Updated: Mar 20, 2020

Netflix just advanced "Tales of the City," a limited series with appeal for today's binge-viewers plus longtime PBS fans who may remember the groundbreaking look at a group of San Francisco residents finding their way through lifestyle choices.

First playing their roles in 1993, Olympia Dukakis and Laura Linney return with a mix of events blending the classic "some things never change" motif with an addendum: "well, actually, a lot of things do change." The series explores the differences between ongoing basic truths versus simple, surface changes. One switch in atmosphere over the decades comes because the show feels nostalgic rather than groundbreaking, even though it features way more explicit sex than shown in the first. Sexual language, full frontal nudity and lots of lovemaking might garner the series an R-rating in movie theaters, but the scenes never go beyond anything shown in Game of Thrones and other popular cable series.
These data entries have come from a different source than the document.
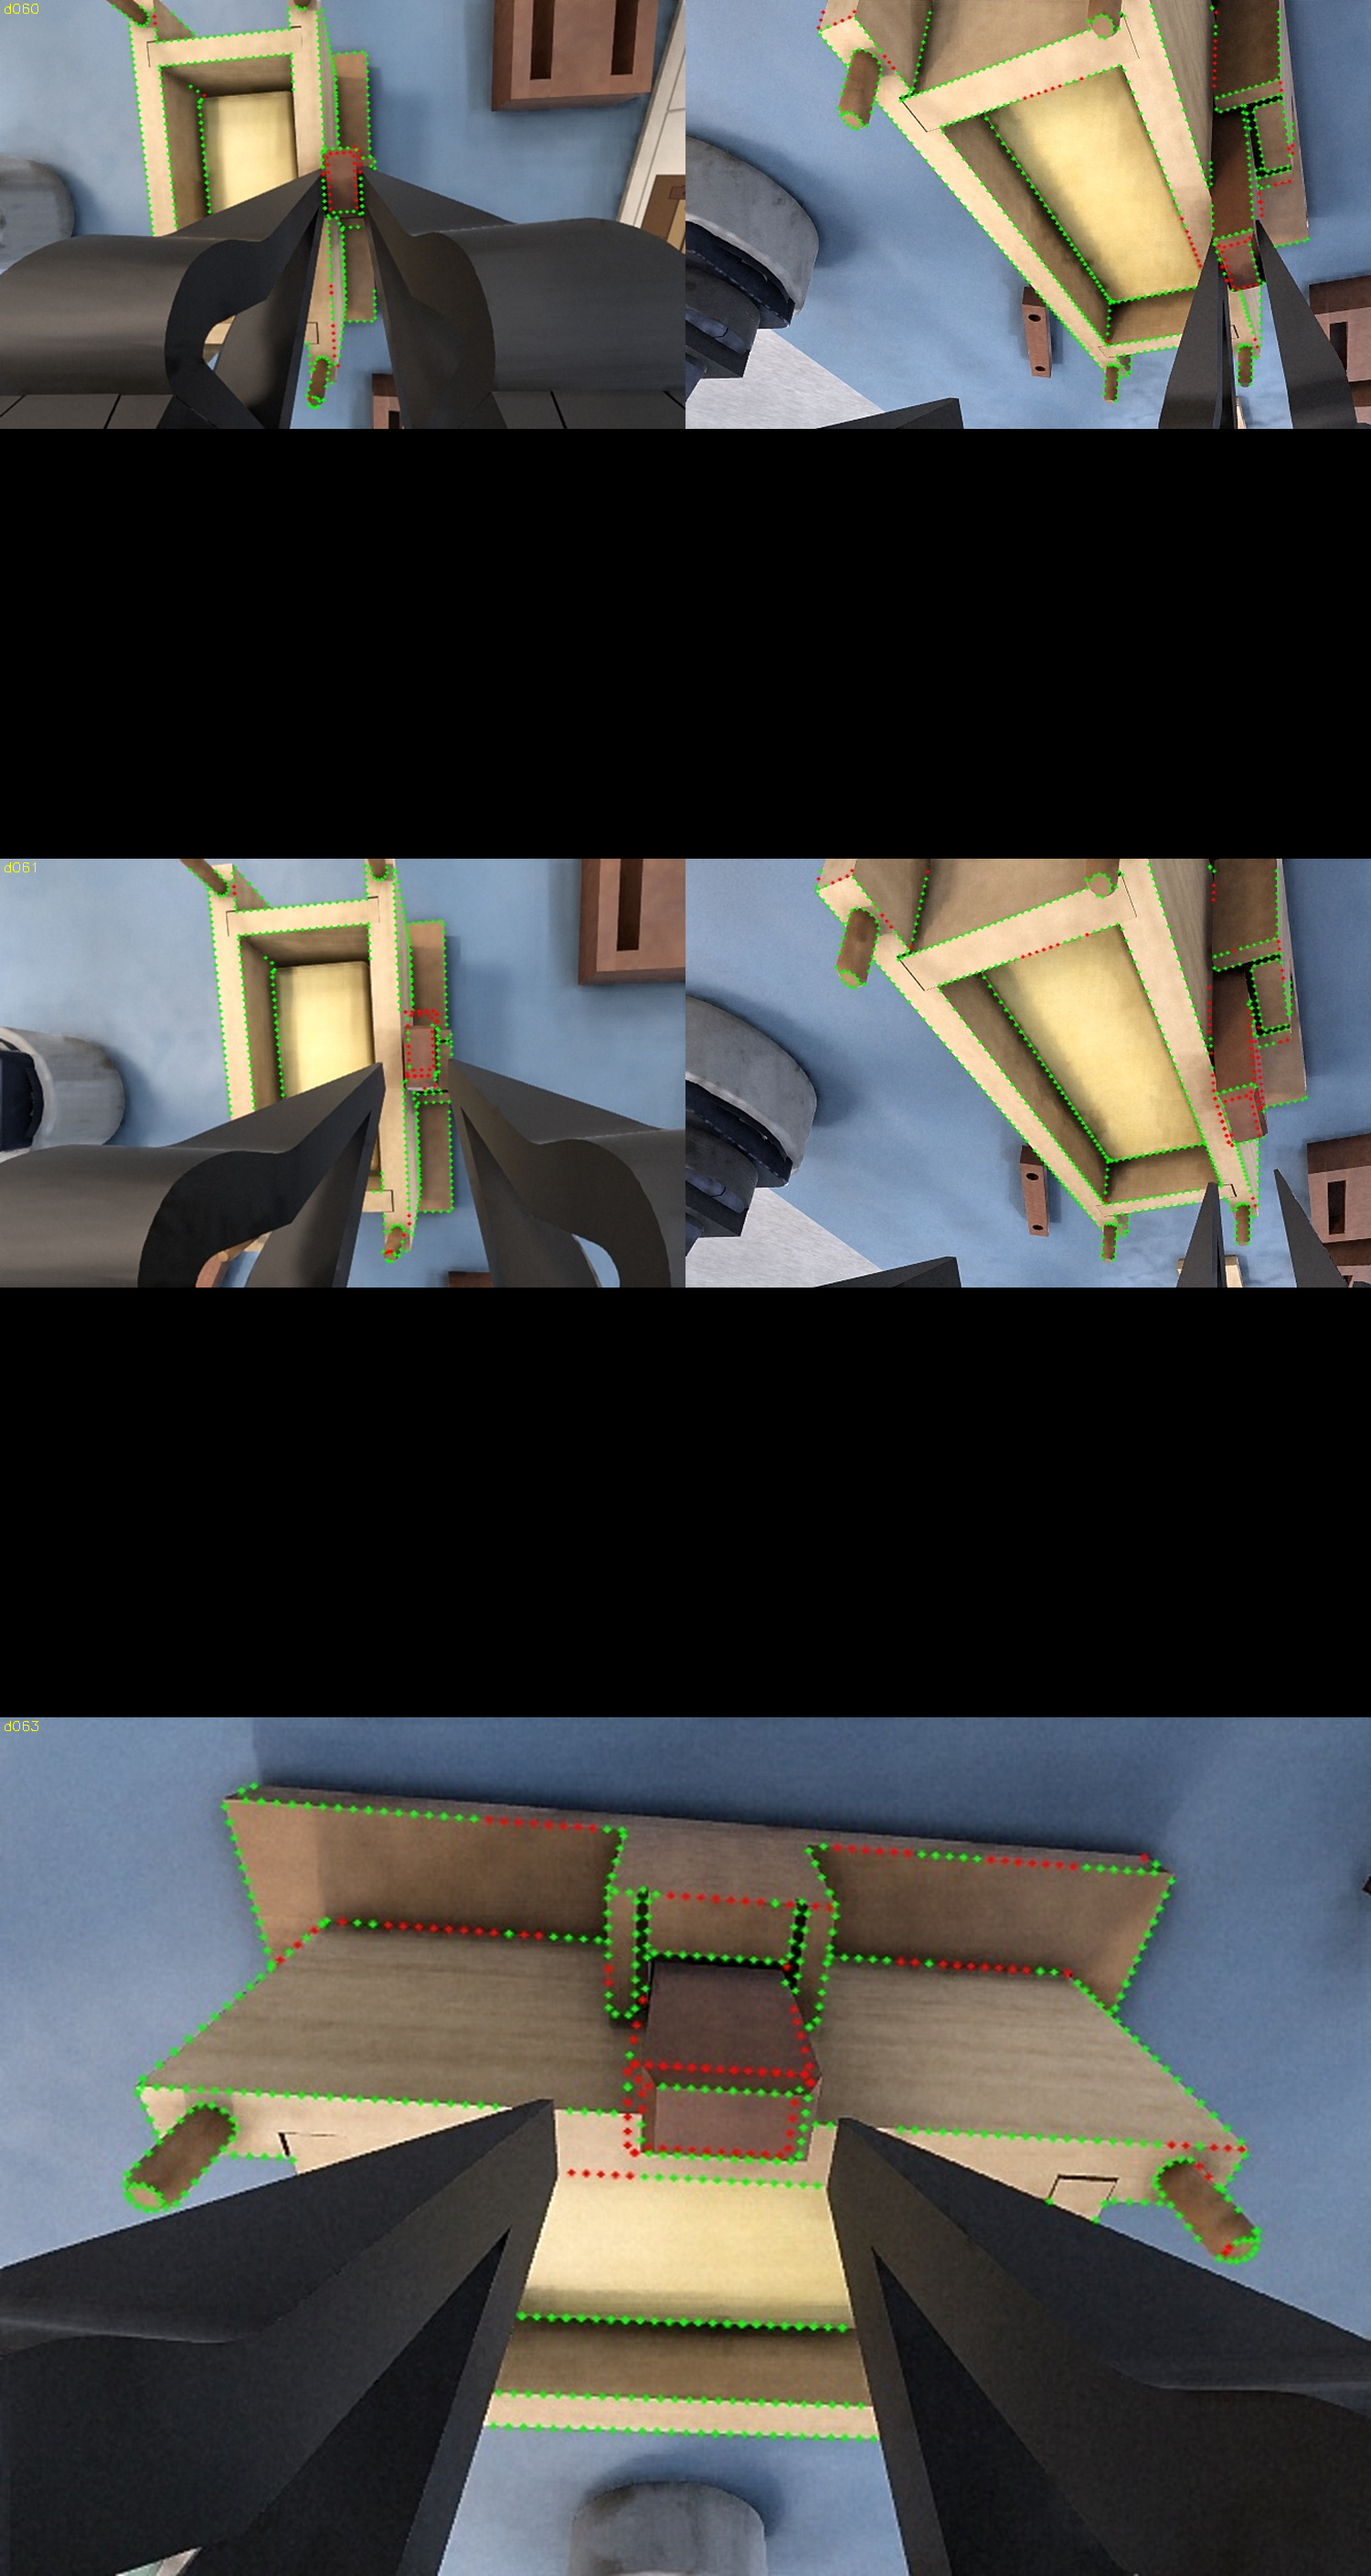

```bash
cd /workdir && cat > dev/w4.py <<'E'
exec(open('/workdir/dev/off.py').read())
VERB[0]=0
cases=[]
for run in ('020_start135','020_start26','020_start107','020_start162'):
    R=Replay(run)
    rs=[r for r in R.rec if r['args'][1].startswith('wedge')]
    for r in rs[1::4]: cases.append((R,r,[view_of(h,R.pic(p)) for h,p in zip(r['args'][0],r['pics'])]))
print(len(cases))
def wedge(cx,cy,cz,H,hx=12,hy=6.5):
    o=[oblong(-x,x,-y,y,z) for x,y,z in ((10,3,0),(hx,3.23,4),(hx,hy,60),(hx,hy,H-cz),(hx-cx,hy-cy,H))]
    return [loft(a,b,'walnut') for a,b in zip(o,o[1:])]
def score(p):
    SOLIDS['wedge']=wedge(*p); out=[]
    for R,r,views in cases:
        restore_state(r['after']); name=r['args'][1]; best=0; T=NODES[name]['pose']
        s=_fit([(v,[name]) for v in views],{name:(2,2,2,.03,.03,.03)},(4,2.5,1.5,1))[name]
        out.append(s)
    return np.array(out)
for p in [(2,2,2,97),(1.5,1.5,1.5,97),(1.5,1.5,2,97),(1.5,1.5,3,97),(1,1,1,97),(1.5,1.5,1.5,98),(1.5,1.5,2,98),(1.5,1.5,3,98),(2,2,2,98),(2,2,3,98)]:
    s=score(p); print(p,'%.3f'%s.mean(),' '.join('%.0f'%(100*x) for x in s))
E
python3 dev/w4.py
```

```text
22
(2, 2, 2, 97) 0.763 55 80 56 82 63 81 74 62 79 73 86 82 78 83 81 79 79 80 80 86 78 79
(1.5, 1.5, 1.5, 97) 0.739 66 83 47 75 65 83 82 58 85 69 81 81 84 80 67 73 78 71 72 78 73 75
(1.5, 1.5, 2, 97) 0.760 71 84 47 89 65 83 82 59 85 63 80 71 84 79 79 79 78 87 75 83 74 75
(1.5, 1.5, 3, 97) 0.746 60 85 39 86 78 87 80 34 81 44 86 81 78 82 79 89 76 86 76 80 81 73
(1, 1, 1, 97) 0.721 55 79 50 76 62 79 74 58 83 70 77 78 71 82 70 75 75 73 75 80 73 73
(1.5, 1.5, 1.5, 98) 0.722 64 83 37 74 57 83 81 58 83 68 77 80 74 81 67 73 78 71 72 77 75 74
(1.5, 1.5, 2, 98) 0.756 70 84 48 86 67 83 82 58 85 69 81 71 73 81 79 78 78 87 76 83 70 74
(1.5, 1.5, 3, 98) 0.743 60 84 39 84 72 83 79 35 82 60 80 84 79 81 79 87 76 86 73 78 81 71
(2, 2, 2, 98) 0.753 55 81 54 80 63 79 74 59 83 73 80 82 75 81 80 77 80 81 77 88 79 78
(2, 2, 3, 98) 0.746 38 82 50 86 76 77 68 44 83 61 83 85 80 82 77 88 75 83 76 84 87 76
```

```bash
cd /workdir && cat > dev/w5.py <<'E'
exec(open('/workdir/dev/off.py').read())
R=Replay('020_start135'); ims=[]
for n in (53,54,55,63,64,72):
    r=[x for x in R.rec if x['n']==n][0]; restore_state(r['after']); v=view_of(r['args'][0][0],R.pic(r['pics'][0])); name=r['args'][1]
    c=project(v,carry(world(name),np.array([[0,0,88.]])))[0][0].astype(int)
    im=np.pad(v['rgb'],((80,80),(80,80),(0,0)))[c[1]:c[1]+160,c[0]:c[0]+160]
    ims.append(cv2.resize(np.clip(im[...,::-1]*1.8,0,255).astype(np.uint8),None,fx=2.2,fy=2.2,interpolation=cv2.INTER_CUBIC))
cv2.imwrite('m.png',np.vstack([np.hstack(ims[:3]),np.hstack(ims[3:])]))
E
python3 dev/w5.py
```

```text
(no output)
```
An updated freedom for showing sex distinguishes the new show from its predecessor, along with factoring in a world that includes tools never imagined by creator Armistad Maupin in 1976 when he started publishing his tales as a column in the San Francisco Chronicle. Maupin remains in play as an executive producer, but he turns storytelling specifics over to a team more familiar with technological and generational updates.

One aspect of change comes with terminology as formerly unacceptable slang now works just fine while other words offend. Many of the ten-hour series' insights derive not from sexual issues, but between the differing views of older and younger generations, well-expressed by the series' original stars along with such newcomers as Ellen Page, Garcia and Mae Hong.

The performers display reactions that help show how social media and surgical capabilities create opportunities that vary drastically compared to the era author Maupin first addressed. But most importantly, the acting team's warm skills propel the traits that drew so many to the original tales, and perhaps Barbra Streisand could sing a variation of the theme: people as people, need people.


This review was originally aired on 6/20/2019.